Pero ¿cuál es el ancla que unifica la novela en la cosmovisión de Melville? Pues el destino, tan imparcial e indiferente como la naturaleza, como el océano y su ímpetu, la cólera de la ballena blanca como expresión de sobrevivencia y los fenómenos metereológicos que guían a los navegantes. Todo naturaleza. Es el destino que mana del Dios presbiteriano y se manifiesta en los signos de la naturaleza. También es el hado pagano que se suma a la providencia presbiteriana: Fedellah, el arponero misterioso, con su saber esotérico ha predicho (al final de la novela) su muerte y la de Ahab. Es la misma suerte que se anuncia a Ismael y Quiqueg, antes de embarcar al Pequod: encuentran a Elías (sí, el profeta Elías metido en la piel de un vagabundo desquiciado), quien les señala el destino aciago del Pequod.

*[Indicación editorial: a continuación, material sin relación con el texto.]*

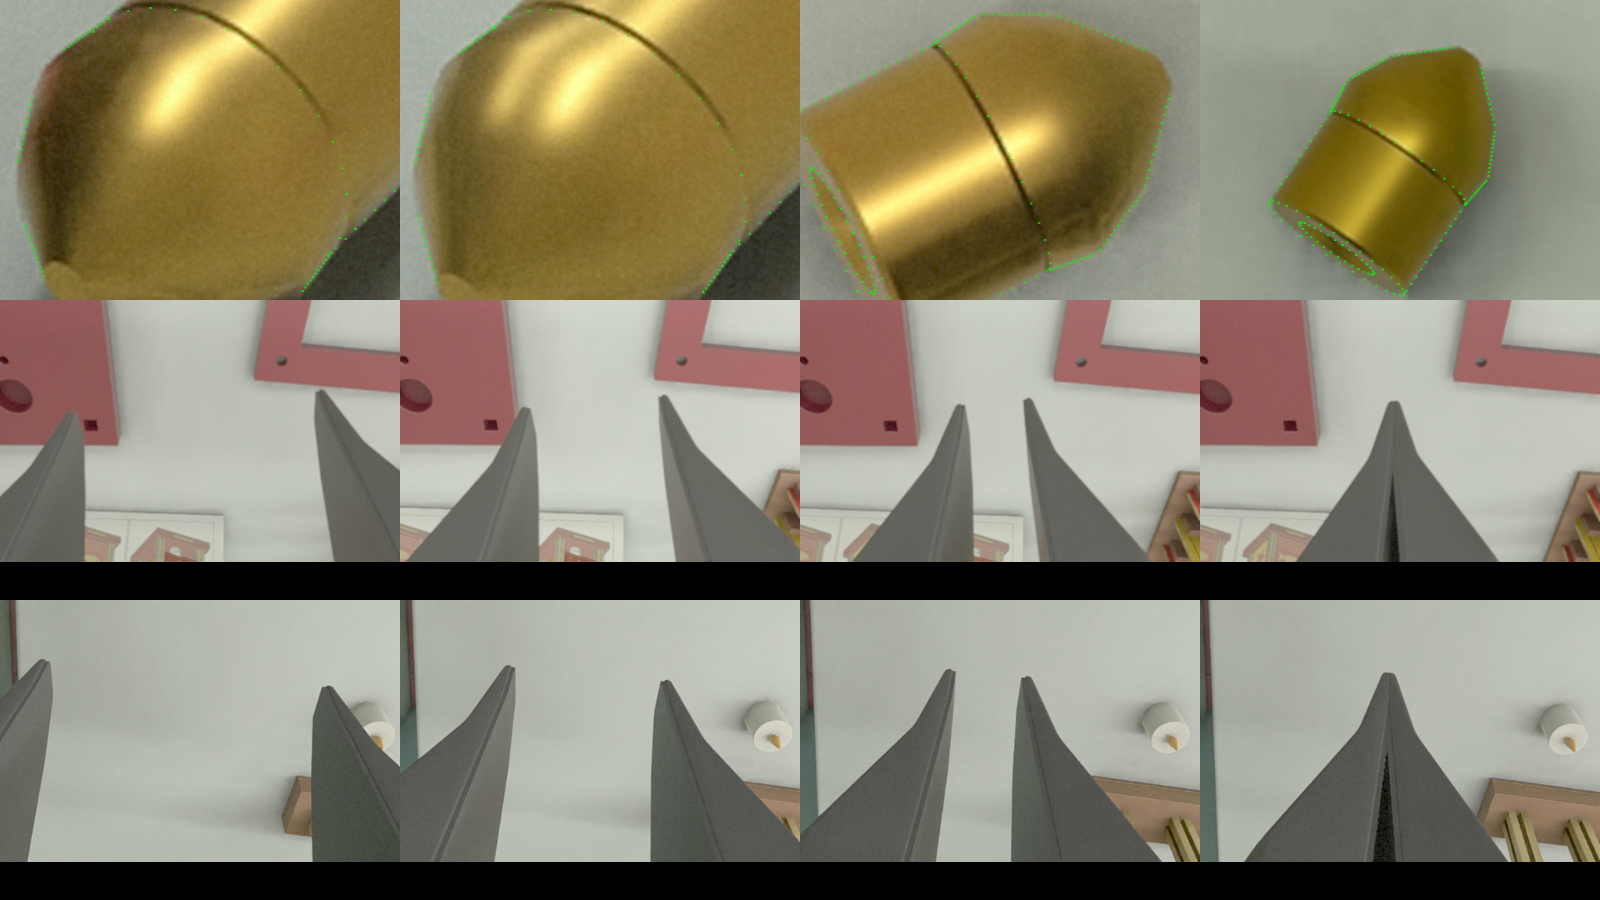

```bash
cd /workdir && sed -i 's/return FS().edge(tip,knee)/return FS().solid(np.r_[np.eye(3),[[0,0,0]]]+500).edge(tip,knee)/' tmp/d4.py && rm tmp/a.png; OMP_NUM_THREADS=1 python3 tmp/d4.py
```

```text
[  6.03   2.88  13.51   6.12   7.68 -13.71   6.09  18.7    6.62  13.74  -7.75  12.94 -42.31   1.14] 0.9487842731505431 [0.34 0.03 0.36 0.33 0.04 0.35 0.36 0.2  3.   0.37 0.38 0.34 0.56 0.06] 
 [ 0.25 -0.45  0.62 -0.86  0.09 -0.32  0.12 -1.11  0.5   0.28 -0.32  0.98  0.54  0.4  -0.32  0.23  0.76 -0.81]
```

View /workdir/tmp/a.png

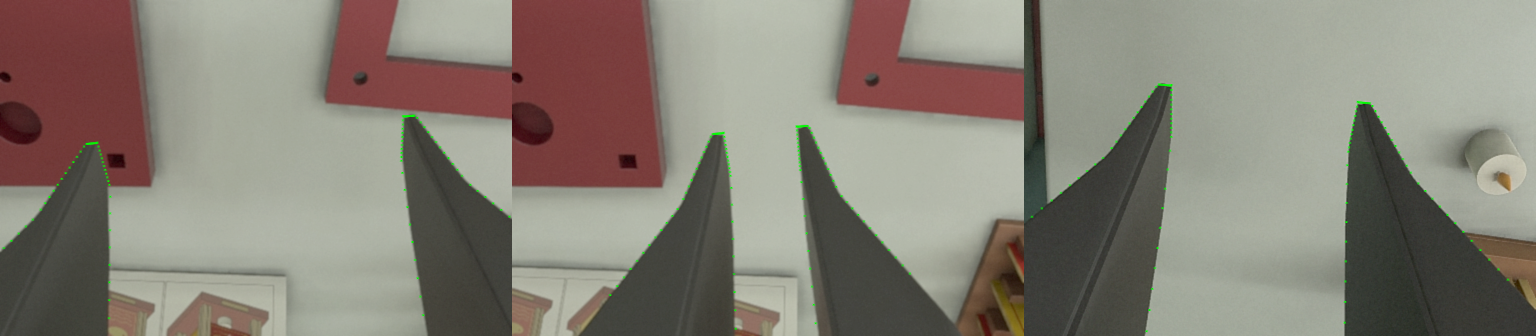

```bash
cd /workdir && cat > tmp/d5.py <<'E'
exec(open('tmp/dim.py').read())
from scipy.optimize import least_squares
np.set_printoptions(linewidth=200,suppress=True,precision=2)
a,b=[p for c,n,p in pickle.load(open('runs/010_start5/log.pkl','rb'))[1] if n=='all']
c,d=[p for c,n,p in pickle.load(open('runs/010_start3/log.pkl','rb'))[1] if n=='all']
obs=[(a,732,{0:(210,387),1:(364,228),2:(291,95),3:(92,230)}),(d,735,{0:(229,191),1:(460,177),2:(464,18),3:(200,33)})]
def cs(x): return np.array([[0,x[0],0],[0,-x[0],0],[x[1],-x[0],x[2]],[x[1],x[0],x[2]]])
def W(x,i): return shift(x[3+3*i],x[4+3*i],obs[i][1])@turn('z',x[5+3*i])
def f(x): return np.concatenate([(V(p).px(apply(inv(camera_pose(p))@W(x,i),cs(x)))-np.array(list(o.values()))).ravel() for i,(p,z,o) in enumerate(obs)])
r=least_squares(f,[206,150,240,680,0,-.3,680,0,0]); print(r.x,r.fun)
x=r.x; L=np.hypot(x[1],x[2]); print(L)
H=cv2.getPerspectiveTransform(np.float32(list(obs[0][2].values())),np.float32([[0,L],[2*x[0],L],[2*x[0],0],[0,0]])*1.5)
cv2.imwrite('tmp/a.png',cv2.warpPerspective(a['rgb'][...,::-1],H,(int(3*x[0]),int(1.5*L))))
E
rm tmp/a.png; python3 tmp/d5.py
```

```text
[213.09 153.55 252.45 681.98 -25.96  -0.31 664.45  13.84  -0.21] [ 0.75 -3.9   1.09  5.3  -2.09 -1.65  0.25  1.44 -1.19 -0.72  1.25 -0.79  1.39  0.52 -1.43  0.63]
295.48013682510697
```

Como afirmaba Harold Bloom, Shakespeare era el canon occidental. En Moby Dick esto es letra viva. Los personajes de Melville en su humanidad desprotegida, dudosa, autoconsciente y dialogante consigo misma, se acercan de manera patente a los personajes teatrales de Shakespeare. Ahab, Starbuck, Stubb o Flask son ante todo personajes teatrales, diferenciados uno de otro en sus tragedias y sus impulsos, en su afiebrado apoyo a la idea monomaniaca del viejo Ahab.
Por otro lado, la blancura de la ballena contrasta con la negrura obsesiva en el corazón de Ahab, lo cual pasa como una creencia presbiteriana, pues “los hombres impíos llevan el infierno en su corazón”. Melville se documenta y se imagina las razones por las cuales el blanco crea una magia espeluznante y sagrada cuando se encuentra en los animales terrestres o marinos, por ahí desfilan seres imaginarios y reales, solamente para llegar a la conclusión de que el blanco nos sobresalta por el carácter fantasmal de quien lo lleva como ropaje. Moby Dick es como un fantasma, el fantasma de la obsesión que afiebra y asedia a Ahab, la obsesión de la venganza, tan enraizado en la cultura de entretenimiento norteamericana.
La belleza del libro estriba justamente en esas analogías, en las que la actividad pesquera y la caza ballenera se convierte en meollo para desarrollar una visión del mundo y de los hombres.